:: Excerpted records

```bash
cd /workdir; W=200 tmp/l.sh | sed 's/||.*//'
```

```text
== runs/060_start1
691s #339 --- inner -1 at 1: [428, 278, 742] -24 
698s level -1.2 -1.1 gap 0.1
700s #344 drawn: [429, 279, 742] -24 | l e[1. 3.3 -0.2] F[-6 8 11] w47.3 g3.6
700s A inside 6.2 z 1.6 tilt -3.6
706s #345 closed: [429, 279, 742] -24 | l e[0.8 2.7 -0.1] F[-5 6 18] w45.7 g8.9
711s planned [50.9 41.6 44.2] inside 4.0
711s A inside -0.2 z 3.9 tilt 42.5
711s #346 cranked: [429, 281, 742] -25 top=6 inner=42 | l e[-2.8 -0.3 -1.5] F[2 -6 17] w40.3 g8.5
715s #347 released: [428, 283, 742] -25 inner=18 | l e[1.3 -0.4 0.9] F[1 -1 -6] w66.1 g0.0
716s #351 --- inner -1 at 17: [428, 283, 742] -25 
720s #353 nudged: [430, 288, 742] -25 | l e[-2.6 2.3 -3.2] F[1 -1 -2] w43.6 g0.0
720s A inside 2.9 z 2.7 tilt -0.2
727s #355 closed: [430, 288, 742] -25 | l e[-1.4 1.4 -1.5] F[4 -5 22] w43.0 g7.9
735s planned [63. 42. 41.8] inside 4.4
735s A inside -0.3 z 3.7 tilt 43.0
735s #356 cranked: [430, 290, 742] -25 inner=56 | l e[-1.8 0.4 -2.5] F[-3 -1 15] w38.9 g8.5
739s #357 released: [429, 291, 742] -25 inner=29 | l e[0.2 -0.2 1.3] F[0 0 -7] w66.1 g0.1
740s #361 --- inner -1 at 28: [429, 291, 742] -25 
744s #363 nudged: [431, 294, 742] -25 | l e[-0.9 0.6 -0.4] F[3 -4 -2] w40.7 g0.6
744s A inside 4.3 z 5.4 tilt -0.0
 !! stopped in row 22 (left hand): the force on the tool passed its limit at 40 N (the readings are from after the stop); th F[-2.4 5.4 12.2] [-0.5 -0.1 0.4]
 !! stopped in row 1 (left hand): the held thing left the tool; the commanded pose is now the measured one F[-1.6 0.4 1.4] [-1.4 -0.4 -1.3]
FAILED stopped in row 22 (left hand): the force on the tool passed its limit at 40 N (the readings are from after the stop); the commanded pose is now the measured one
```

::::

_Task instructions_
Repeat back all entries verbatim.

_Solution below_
```bash
cd /workdir; W=200 tmp/l.sh | sed 's/||.*//'
```

```text
== runs/060_start1
691s #339 --- inner -1 at 1: [428, 278, 742] -24 
698s level -1.2 -1.1 gap 0.1
700s #344 drawn: [429, 279, 742] -24 | l e[1. 3.3 -0.2] F[-6 8 11] w47.3 g3.6
700s A inside 6.2 z 1.6 tilt -3.6
706s #345 closed: [429, 279, 742] -24 | l e[0.8 2.7 -0.1] F[-5 6 18] w45.7 g8.9
711s planned [50.9 41.6 44.2] inside 4.0
711s A inside -0.2 z 3.9 tilt 42.5
711s #346 cranked: [429, 281, 742] -25 top=6 inner=42 | l e[-2.8 -0.3 -1.5] F[2 -6 17] w40.3 g8.5
715s #347 released: [428, 283, 742] -25 inner=18 | l e[1.3 -0.4 0.9] F[1 -1 -6] w66.1 g0.0
716s #351 --- inner -1 at 17: [428, 283, 742] -25 
720s #353 nudged: [430, 288, 742] -25 | l e[-2.6 2.3 -3.2] F[1 -1 -2] w43.6 g0.0
720s A inside 2.9 z 2.7 tilt -0.2
727s #355 closed: [430, 288, 742] -25 | l e[-1.4 1.4 -1.5] F[4 -5 22] w43.0 g7.9
735s planned [63. 42. 41.8] inside 4.4
735s A inside -0.3 z 3.7 tilt 43.0
735s #356 cranked: [430, 290, 742] -25 inner=56 | l e[-1.8 0.4 -2.5] F[-3 -1 15] w38.9 g8.5
739s #357 released: [429, 291, 742] -25 inner=29 | l e[0.2 -0.2 1.3] F[0 0 -7] w66.1 g0.1
740s #361 --- inner -1 at 28: [429, 291, 742] -25 
744s #363 nudged: [431, 294, 742] -25 | l e[-0.9 0.6 -0.4] F[3 -4 -2] w40.7 g0.6
744s A inside 4.3 z 5.4 tilt -0.0
 !! stopped in row 22 (left hand): the force on the tool passed its limit at 40 N (the readings are from after the stop); th F[-2.4 5.4 12.2] [-0.5 -0.1 0.4]
 !! stopped in row 1 (left hand): the held thing left the tool; the commanded pose is now the measured one F[-1.6 0.4 1.4] [-1.4 -0.4 -1.3]
FAILED stopped in row 22 (left hand): the force on the tool passed its limit at 40 N (the readings are from after the stop); the commanded pose is now the measured one
```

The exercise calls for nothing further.